I have a cautionary tale for moms of babies with serious sleep issues. You might feel like CIO is wrong and you keep putting it off. You might dabble in it a few times and then quit partway throughout because you feel it isn't working properly. You might find other sleep crutches to help you along and they'll work for a while and you'll think all is well. And then your sleep problems will worsen and you'll end up with a one year old who wants to nurse 5-6 times per night, who wakes after only 2-3 hours, who takes an hour or more to fall asleep at night and wakes up before 6 AM for the day even though he's still tired.

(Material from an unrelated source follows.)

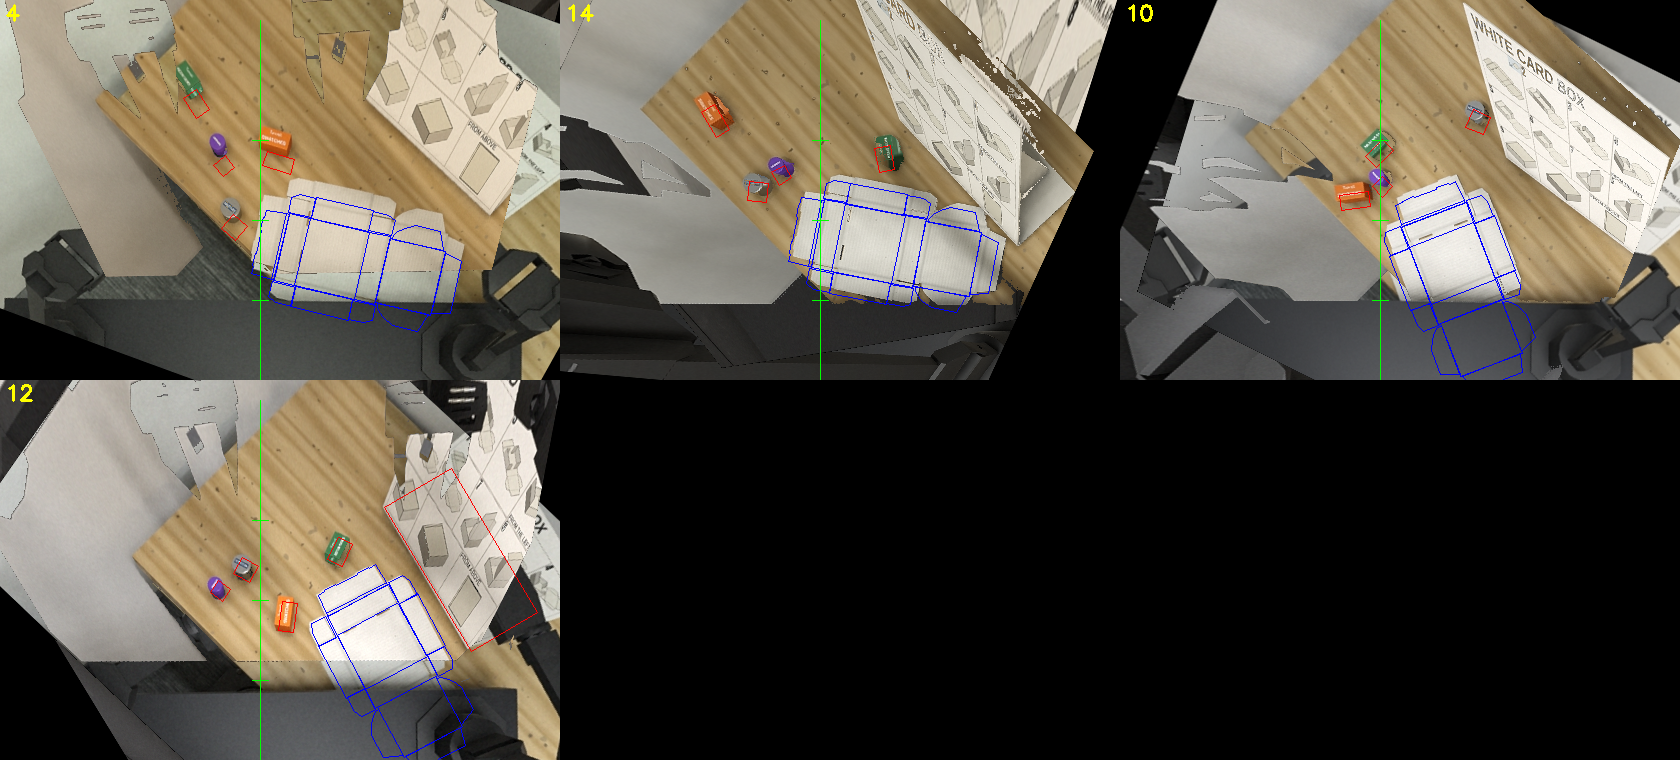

In my quest to be sensitive to my child's needs I became permissive to all of his wants too. Now I have to start over again. It's going to suck. I wanted to share this because it was very hard for me to distinguish which needs are most important. The need for a good nights sleep for you and your baby should be top priority. I focused a lot on his need to be close to me, maybe out of guilt from working, I don't know. What has resulted is exhaustion on all sides, and I feel like I'm worsening as a mom because I am so tired and becoming resentful.
Maybe if I had a child that was a bit more of a natural good sleeper the other more gentle interventions I've tried would have worked by now. I was so convinced that staying next to his crib until he fell asleep was going to keep working. In comparison at the time he slept longer after I stayed with him than when he was alone.
I am starting sleep training again tonight. I dont know for sure what will happen. All I am advocating right now is to do what is best for your family and don't forget to take care of yourself too. Mothers tend to feel like they are invincible to the needs of human beings so long as their child is happy. But we are humab too. I don't think I reminded myself of that enough over the past year.